Our first session will be this morning at 11 with Jeff Stafford from Eastern Washington University. Stafford primarily teaches classes in leadership and organizational communication at EWU, with the occasional class in project management and strategic planning. He has also directed over 100 graduate theses.

Stafford is going to talk with us about leadership in this time of change, and in particular about how to lead and motivate a team in a virtual environment.

Then, at 2 p.m., we’ll talk with the dean of Whitworth’s school of education, Ronald Jacobson. Whitworth has long been one of the state’s pre-eminent education schools, so we thought we should talk with the guy in charge of training those teachers. Since so many of us are now acting as the principal, educator, lunchroom cook and janitor in our new home schools, we wanted to ask Jacobson for a few tips.

On Friday, we have packed schedule.

We’ll begin the day at 10:30 a.m. with Washington Department of Fish and Wildlife Director Kelly Susewind, who will be interviewed by Spokesman-Review outdoors writer Eli Francovich. We’ve heard lots of people talk about what the coronavirus means to us, but we’ve heard little about what it means to our ability to experience one of this region’s most beloved characteristics.

At 11 a.m. we’ll host a cyber sit-down between Washington State athletic director Pat Chun and Spokesman-Review Cougs writer Theo Lawson. The Wazzu faithful have been impressed with Chun’s hires of basketball coach Kyle Smith and football coach Nick Rolovich, and now many want to see how he plans to navigate an even more complicated world with spring football canceled and recruiting looking very different from what it did just a month ago.

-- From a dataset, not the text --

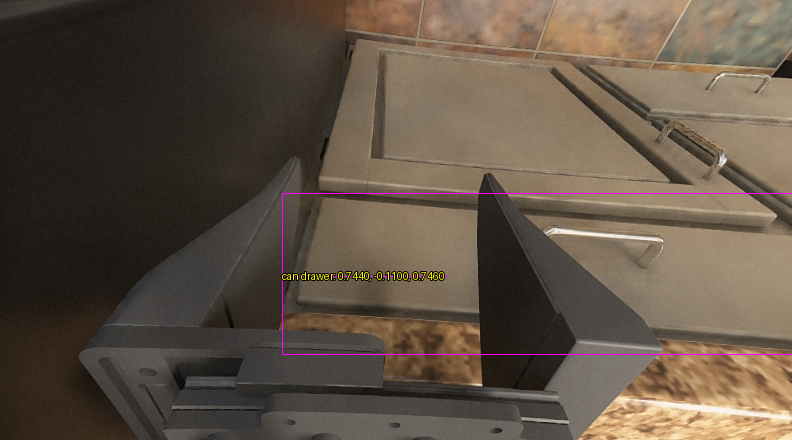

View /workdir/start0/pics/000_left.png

At noon, Spokesman-Review education reporter Jim Allen will talk with Spokane schools Superintendent Shelley Redinger. Districts across the nation are radically having to change philosophies, curriculum and even school-lunch programs now that it looks more and more likely kids won’t return to the classroom until next fall. Redinger will talk us through all of these complications as the district finds new solutions.

At 2 p.m., we’ll be joined by Spokane Valley Mayor Ben Wick as he talks with Spokesman-Review reporter Rebecca White. As all cities are working through new and different issues tied to COVID-19, Wick will talk with us and our readers about what is being done in his town.

Next week, will be more of the same, including talks with state commerce director Lisa Brown and EWU professor Pui-Yan Lam.

Don’t worry if you miss one. We will archive all of these forums on our Northwest Passages website and will write about many of them for our newspaper.

The next question is for you all: Who else would you like us to host for one of our virtual visits?

If we can’t get together in person like we used to, we ought to at least make the best of it using all of this new-fangled technology. I know it’s going to be great to talk with you all again.